Teacher and paramedic testify at murder trial of student accused of killing teen in Leduc high school

This story contains details some readers may find disturbing.

Dylan Pountney’s social studies teacher described her classroom’s descent from small chatter to terror and chaos as a student was stabbed in front of the class on March 15, 2021.

In Pountney’s first-degree murder trial in Court of King’s Bench of Alberta before Justice Eric F. Macklin Tuesday, she described her class’s first morning break at 9:34 a.m. at Leduc’s Christ the King High School.

“Before he left, Dylan chatted with me about the weather. We’d been having really nice weather, he brought up that it was very nice outside,” she said.

She thought maybe they’d seen the last of the snow, she responded.

Chitchat with Pountney was nothing new, but earlier he had done something unusual.

He contributed to class discussion.

The lesson of the day was genocide. The text was Understanding Nationalism.

“Dylan put up his hand, which was out of the ordinary, and he asked why Hitler was viewed as the worst person, or that the Holocaust was the worst genocide,” said the teacher, who cannot be identified.

Pountney had suggested Stalin’s genocide was worse.

The kids filtered back into the room.

The victim, Pountney’s stepsister Jennifer Winkler, was at her desk, the teacher said. She was new to the class in mid-February, but known as a member of the school community.

“(Winkler) was sitting at her desk, looking at her phone,” she said.

Suddenly, the teacher observed something out of the corner of her eye, where Pountney’s desk was behind his stepsister’s desk.

“When I looked up, Dylan was stabbing her. I didn’t know what was happening at first. Then when I did know what was happening, I started yelling, ‘What are you doing?’ And to stop.”

He was stabbing Winkler’s upper shoulders and the neck area on Winkler’s left-hand side in “an overhand motion,” she said.

“Initially I almost thought he was hitting her with something,” she said.

Pountney wasn’t saying anything, nor was the victim, she said.

“There wasn’t any words.”

Winkler stood up and turned to try to block him, she recalled.

“He was just continuing to stab her … it was very chaotic, I don’t know the exact number (of times).”

“My brain could not compute,” she said.

“It was very chaotic. It was very intentional, it was non-stop, it just continued,” she said.

“He didn’t stop when she put her hands up, he didn’t stop when I yelled, he just kept going.”

Winkler moved towards the front door of the classroom and collapsed.

The teacher recalled being confused, panicked, and “somewhat frozen.”

“I wasn’t looking at anything during the event other than him and Jenny.

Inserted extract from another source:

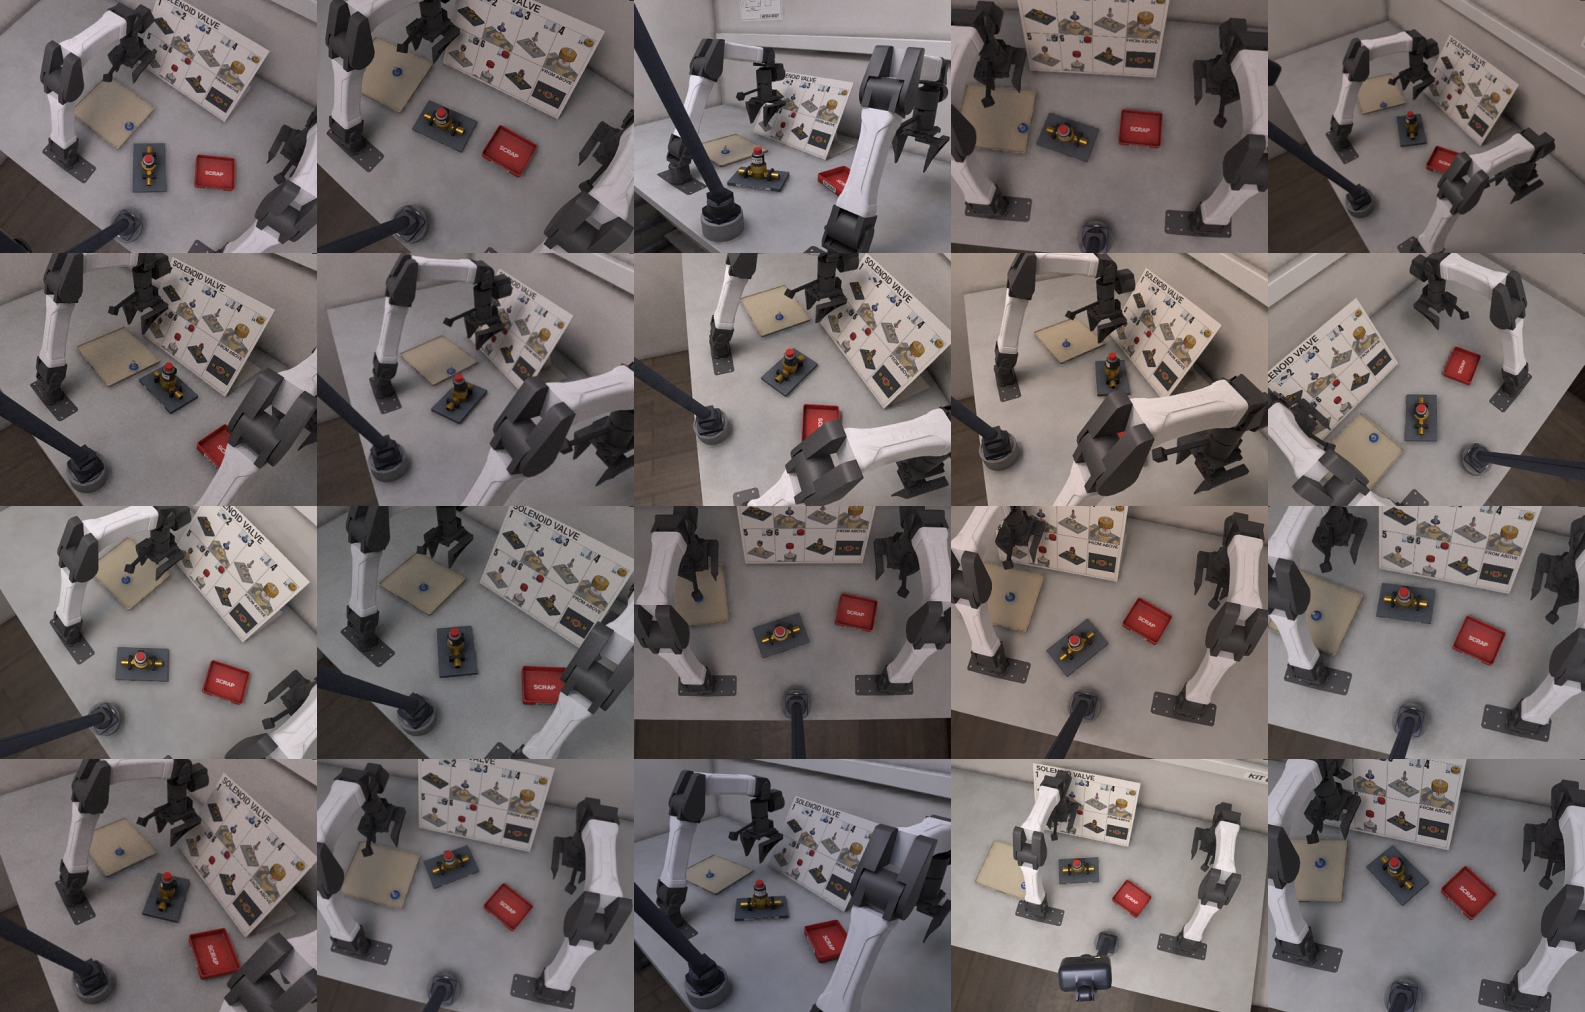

Afterwards when he ran out I remember looking at the kids to my right, I remember them looking at me and they were all shocked.

“The next time I saw her she was lying face down at the front of the class,” the teacher said.

She saw the teacher from next door, who had come to the door to see what had happened.

“I told her to call 911.”

“I turned towards the kids and told them to leave, then quickly I realized he could be in the hallway and I told them to stay,” she said.

“I realized I knew what he was wearing, I knew what had happened, so I should call 911.”

Paramedic account

Advanced care paramedic Emily Montgomery and her partner were returning to Leduc Fire Station 1 to restock when they saw the medical call, an EMS Bravo. The fire hall’s deputy chief had gone to the scene but he wasn’t medically trained, so they volunteered because the other team was out on a call.

“Christ the King, scene is secured.”

They were about to find out what that meant.

“My deputy chief was coming out of the doors and said, ‘Hurry up. She’s bleeding out.’”

“We get lots of different information from bystanders, but when he’s coming out and saying that with the panic that he said that, I consider that truthful. So we reacted strongly and rushed,” she said.

“Normally, when we respond to a call, we all maintain a pretty level head, because we’re not there to get frantic. We’re not there to respond to the stress of the scenario. We are there to help negate the stress. So having someone who is in that emergency response field look stressed tells me that there is something to stress about. Something is acutely going on,” she recalled.

An RCMP officer was standing guard, gun drawn.

Winkler was lying unconscious, bleeding out.

“There was a large, excessive amount of blood,” Montgomery remembered. That’s when she called for STARS air ambulance.

“Based off the amount of blood that was around her body at that time, she had lost a large amount, I was very concerned for how to resuscitate her with any fluid because of how much she had lost, and STARS is one of the only services in the area that carries blood. There’s no other ground service that carries blood products. And based off how much blood she lost, I knew that she would need blood in order to buy time to get to the operating table,” she said.

Montgomery estimated Winkler may have lost half her blood volume.

The young woman couldn’t be woken up. She was breathing very shallow and very slow, and they could only detect a carotid pulse, she said.

Moment by moment, her body was shutting down.